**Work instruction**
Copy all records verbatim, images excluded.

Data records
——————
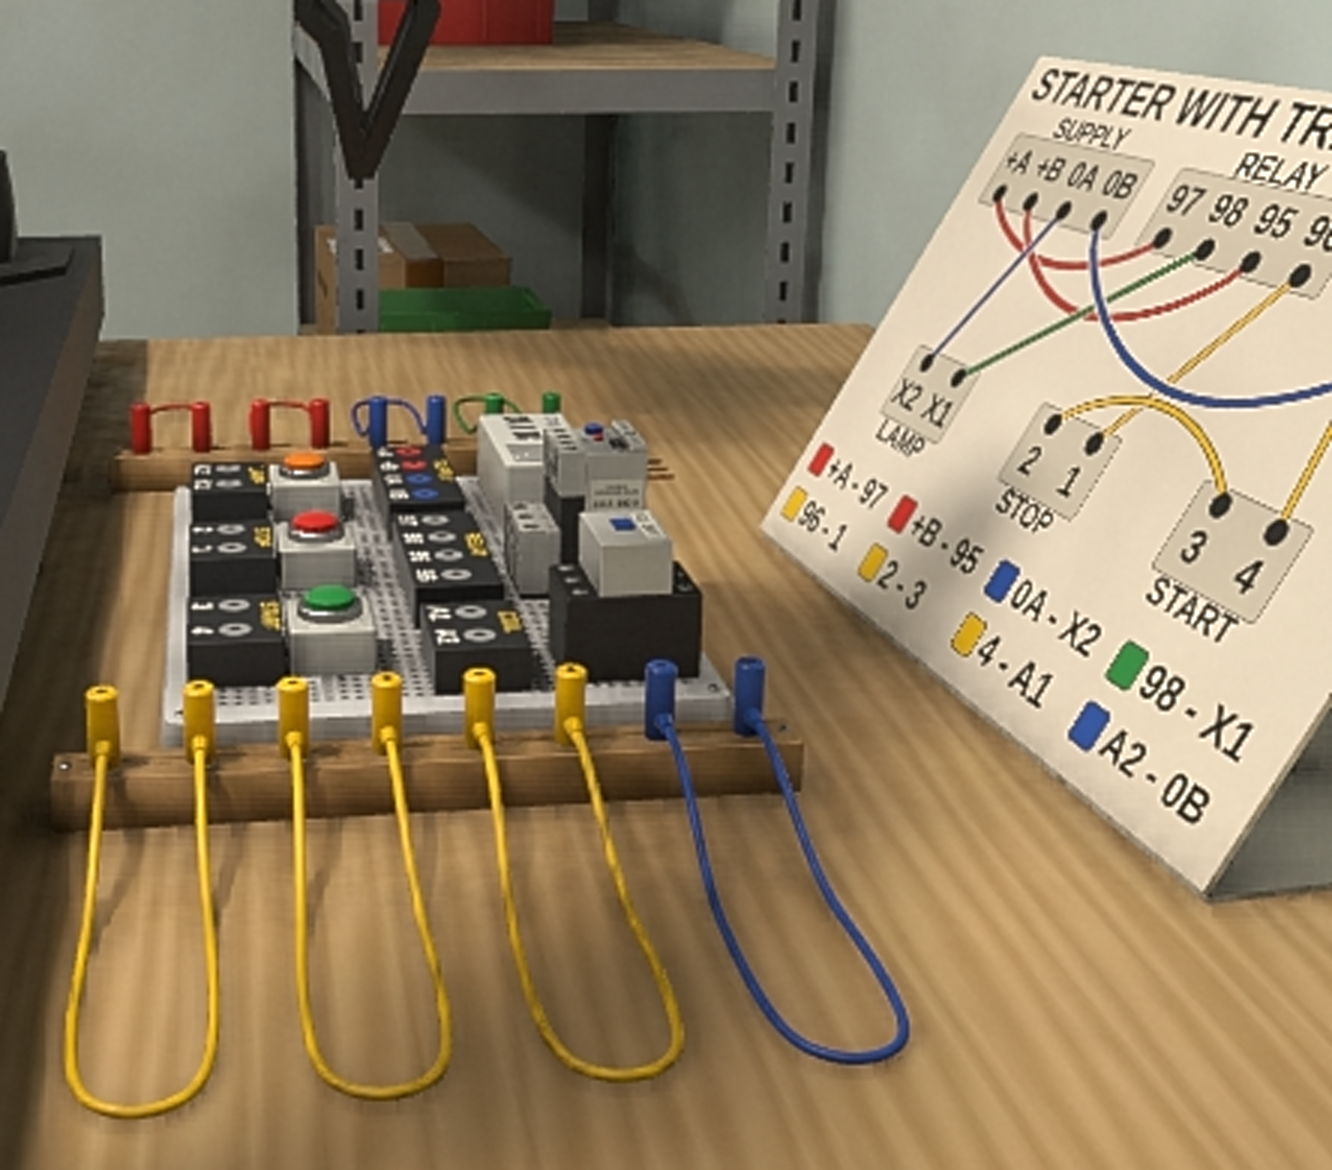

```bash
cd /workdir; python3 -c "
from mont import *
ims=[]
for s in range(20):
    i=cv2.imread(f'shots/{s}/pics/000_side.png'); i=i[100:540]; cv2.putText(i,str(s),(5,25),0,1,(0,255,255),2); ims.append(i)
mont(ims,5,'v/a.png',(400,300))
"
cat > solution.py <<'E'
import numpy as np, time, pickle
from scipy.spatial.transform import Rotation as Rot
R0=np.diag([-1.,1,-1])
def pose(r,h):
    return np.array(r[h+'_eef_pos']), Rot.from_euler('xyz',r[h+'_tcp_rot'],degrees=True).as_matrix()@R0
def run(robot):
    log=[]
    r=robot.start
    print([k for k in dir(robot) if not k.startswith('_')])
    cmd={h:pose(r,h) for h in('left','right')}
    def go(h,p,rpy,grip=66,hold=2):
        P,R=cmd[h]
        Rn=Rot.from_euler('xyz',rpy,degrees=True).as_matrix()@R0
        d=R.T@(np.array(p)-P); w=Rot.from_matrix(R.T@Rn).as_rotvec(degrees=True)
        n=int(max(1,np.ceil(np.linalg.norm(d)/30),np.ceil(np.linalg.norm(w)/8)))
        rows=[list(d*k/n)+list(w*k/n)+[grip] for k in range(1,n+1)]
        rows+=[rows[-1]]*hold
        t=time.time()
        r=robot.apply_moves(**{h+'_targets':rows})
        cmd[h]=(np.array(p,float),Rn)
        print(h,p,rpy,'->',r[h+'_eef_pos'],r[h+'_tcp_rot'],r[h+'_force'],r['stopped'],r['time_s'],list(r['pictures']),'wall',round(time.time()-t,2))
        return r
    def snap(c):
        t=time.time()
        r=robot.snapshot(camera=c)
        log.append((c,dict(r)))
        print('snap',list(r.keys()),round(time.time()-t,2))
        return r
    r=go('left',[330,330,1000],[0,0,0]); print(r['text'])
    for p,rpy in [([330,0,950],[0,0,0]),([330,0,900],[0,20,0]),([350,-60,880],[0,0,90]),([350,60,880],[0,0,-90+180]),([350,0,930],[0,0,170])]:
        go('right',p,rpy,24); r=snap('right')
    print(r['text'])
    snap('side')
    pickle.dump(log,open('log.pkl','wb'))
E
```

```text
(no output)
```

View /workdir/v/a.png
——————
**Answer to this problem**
```bash
cd /workdir; python3 -c "
from mont import *
ims=[]
for s in range(20):
    i=cv2.imread(f'shots/{s}/pics/000_side.png'); i=i[100:540]; cv2.putText(i,str(s),(5,25),0,1,(0,255,255),2); ims.append(i)
mont(ims,5,'v/a.png',(400,300))
"
cat > solution.py <<'E'
import numpy as np, time, pickle
from scipy.spatial.transform import Rotation as Rot
R0=np.diag([-1.,1,-1])
def pose(r,h):
    return np.array(r[h+'_eef_pos']), Rot.from_euler('xyz',r[h+'_tcp_rot'],degrees=True).as_matrix()@R0
def run(robot):
    log=[]
    r=robot.start
    print([k for k in dir(robot) if not k.startswith('_')])
    cmd={h:pose(r,h) for h in('left','right')}
    def go(h,p,rpy,grip=66,hold=2):
        P,R=cmd[h]
        Rn=Rot.from_euler('xyz',rpy,degrees=True).as_matrix()@R0
        d=R.T@(np.array(p)-P); w=Rot.from_matrix(R.T@Rn).as_rotvec(degrees=True)
        n=int(max(1,np.ceil(np.linalg.norm(d)/30),np.ceil(np.linalg.norm(w)/8)))
        rows=[list(d*k/n)+list(w*k/n)+[grip] for k in range(1,n+1)]
        rows+=[rows[-1]]*hold
        t=time.time()
        r=robot.apply_moves(**{h+'_targets':rows})
        cmd[h]=(np.array(p,float),Rn)
        print(h,p,rpy,'->',r[h+'_eef_pos'],r[h+'_tcp_rot'],r[h+'_force'],r['stopped'],r['time_s'],list(r['pictures']),'wall',round(time.time()-t,2))
        return r
    def snap(c):
        t=time.time()
        r=robot.snapshot(camera=c)
        log.append((c,dict(r)))
        print('snap',list(r.keys()),round(time.time()-t,2))
        return r
    r=go('left',[330,330,1000],[0,0,0]); print(r['text'])
    for p,rpy in [([330,0,950],[0,0,0]),([330,0,900],[0,20,0]),([350,-60,880],[0,0,90]),([350,60,880],[0,0,-90+180]),([350,0,930],[0,0,170])]:
        go('right',p,rpy,24); r=snap('right')
    print(r['text'])
    snap('side')
    pickle.dump(log,open('log.pkl','wb'))
E
```

```text
(no output)
```

View /workdir/v/a.png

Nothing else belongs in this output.